Diciembre ha entrado despacito, caminando por la alfombra de sus recién estrenadas horas con una calma apabullante (uffffff otra de esas palabras con sabor, “apabullante”, se le llenan a una los ojos de plumas y estrellas al pronunciarla). O así lo percibo yo, que tengo un cerebrito medio infantil y receptivo a las locuras. Diciembre llega a paso lento, sin prisas y con el pecho crecido. Sabe que es el último de la lista y eso le da un aplomo infinito.
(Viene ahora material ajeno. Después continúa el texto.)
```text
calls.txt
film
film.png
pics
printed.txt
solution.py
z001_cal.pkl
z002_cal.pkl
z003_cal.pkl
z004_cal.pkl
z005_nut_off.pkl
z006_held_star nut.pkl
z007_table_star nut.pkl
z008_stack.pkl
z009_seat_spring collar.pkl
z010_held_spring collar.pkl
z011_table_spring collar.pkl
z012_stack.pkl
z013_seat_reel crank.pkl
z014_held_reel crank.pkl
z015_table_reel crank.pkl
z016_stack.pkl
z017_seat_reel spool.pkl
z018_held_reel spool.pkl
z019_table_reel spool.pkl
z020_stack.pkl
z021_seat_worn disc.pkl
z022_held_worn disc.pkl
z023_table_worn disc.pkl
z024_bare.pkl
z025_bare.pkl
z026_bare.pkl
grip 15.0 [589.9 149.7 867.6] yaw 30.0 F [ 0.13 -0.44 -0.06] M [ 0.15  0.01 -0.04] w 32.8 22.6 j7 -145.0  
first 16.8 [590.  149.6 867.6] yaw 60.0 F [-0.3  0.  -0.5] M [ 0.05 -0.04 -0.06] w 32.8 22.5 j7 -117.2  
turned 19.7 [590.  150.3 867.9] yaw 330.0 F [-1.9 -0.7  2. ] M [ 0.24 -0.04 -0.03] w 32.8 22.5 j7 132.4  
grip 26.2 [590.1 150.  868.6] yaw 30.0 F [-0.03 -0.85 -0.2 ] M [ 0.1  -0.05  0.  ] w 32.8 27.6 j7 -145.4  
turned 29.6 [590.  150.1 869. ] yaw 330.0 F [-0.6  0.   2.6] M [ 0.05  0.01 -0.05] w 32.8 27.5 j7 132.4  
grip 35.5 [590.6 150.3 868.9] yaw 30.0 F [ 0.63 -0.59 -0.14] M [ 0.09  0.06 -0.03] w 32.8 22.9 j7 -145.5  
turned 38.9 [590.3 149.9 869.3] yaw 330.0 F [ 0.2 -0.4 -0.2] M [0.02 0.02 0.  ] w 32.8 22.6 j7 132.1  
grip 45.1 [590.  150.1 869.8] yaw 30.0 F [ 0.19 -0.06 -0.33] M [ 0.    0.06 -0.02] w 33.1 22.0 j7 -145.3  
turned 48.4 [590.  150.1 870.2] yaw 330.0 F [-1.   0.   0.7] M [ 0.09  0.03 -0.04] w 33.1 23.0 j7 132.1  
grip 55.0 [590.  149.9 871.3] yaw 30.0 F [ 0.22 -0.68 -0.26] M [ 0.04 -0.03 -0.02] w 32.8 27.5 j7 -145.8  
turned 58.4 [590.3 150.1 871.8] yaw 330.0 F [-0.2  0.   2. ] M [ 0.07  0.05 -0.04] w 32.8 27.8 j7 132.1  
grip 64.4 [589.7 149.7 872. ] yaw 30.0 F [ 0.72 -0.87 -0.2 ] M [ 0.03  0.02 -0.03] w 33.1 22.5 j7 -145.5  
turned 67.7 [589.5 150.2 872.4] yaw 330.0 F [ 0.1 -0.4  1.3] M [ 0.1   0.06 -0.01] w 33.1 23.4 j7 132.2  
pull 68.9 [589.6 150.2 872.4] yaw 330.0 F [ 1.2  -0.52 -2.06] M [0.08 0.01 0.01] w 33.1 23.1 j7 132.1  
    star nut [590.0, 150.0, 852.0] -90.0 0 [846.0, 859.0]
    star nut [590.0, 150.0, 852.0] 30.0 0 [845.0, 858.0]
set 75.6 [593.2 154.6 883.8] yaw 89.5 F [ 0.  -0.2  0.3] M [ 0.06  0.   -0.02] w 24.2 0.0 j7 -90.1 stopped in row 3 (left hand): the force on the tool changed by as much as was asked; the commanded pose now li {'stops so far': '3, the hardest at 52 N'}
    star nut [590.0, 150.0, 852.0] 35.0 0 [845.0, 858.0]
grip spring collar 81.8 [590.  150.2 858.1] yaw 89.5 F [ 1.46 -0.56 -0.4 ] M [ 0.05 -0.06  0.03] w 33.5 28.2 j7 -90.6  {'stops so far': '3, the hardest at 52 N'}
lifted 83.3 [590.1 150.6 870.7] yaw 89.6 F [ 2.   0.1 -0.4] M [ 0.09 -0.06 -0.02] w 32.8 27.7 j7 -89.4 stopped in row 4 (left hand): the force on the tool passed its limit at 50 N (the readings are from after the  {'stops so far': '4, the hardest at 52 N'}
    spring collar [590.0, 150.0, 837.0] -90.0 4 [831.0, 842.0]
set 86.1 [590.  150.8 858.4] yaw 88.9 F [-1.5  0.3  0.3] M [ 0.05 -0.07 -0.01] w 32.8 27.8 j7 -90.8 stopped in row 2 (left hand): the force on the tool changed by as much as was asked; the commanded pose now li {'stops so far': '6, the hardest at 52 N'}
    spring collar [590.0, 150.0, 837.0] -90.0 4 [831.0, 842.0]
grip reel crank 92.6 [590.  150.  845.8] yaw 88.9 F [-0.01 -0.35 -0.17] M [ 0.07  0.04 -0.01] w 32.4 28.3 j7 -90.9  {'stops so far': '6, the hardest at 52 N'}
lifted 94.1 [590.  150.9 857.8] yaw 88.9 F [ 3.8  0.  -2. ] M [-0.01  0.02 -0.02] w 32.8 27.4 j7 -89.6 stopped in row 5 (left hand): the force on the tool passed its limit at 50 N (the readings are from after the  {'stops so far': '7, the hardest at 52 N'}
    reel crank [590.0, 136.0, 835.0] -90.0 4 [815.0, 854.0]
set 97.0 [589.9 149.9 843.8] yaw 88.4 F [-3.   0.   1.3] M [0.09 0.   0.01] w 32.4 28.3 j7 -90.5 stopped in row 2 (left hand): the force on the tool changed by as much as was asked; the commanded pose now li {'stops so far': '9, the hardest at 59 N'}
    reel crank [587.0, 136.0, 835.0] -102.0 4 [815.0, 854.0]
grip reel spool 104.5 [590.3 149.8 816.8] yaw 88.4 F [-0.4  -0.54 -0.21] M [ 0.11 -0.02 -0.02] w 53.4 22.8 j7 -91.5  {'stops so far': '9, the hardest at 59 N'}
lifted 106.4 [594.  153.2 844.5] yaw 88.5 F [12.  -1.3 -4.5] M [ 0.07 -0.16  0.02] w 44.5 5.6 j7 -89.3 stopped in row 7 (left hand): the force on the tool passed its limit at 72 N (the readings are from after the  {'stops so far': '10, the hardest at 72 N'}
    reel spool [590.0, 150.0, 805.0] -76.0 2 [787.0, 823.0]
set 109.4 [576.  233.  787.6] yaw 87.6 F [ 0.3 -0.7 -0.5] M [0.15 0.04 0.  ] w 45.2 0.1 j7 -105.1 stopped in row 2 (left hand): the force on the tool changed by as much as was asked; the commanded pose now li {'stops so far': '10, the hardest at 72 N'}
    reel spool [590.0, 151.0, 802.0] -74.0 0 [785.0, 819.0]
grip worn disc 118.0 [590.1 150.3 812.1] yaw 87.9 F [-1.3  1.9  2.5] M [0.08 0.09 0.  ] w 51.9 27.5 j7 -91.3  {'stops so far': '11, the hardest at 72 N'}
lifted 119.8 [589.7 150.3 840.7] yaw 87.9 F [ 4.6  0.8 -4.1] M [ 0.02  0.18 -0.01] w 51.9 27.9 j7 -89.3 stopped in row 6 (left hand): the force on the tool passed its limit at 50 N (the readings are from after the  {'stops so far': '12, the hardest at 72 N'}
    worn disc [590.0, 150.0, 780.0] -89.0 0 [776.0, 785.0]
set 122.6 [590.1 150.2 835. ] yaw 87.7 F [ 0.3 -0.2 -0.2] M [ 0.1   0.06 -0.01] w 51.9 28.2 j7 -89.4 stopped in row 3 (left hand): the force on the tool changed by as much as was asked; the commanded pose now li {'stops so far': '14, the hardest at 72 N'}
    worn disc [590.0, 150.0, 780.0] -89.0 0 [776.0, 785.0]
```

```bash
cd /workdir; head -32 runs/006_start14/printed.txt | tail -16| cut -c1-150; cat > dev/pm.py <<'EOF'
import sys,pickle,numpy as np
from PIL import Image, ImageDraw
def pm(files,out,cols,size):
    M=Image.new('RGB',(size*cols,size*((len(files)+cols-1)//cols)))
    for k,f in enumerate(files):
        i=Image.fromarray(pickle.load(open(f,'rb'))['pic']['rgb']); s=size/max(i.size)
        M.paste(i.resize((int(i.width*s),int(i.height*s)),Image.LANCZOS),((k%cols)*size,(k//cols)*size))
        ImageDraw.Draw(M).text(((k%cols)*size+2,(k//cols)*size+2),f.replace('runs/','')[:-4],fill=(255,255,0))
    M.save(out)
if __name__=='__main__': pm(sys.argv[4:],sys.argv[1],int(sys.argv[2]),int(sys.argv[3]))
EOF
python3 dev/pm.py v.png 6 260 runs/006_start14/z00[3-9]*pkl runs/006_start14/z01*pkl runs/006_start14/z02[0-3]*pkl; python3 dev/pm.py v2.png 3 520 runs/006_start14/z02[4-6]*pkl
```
Él se encarga de cerrar la puerta del año así que se cuelga la llave de la solemnidad y nos deja el invierno y la Navidad en bandeja. Cómo no va a gustarme Diciembre? si la tradición Navideña (no soy creyente) me arrima a la calidez, a la magia, a la ilusión de mis hijos que, aunque creciditos, se han empapado de mi irracional ilusión por estos días y la irradian a destajo. Bueno, el pequeño más que el mayor, claro. La adolescencia es una cueva con muy poca ventilación y dónde la fugaz infancia queda relegada a un felpudo de medidas microscópicas. Así debe ser, me digo.

Diciembre entra en casa entelando los cristales y ensanchándome la sonrisa. Pienso devorarte, le proclamo con la frente alta, sin ápice de compasión. Y él, sin inmutarse un pelo, se acomoda sonriente en su trono y de un pestañeo enciende todas las luces del sol.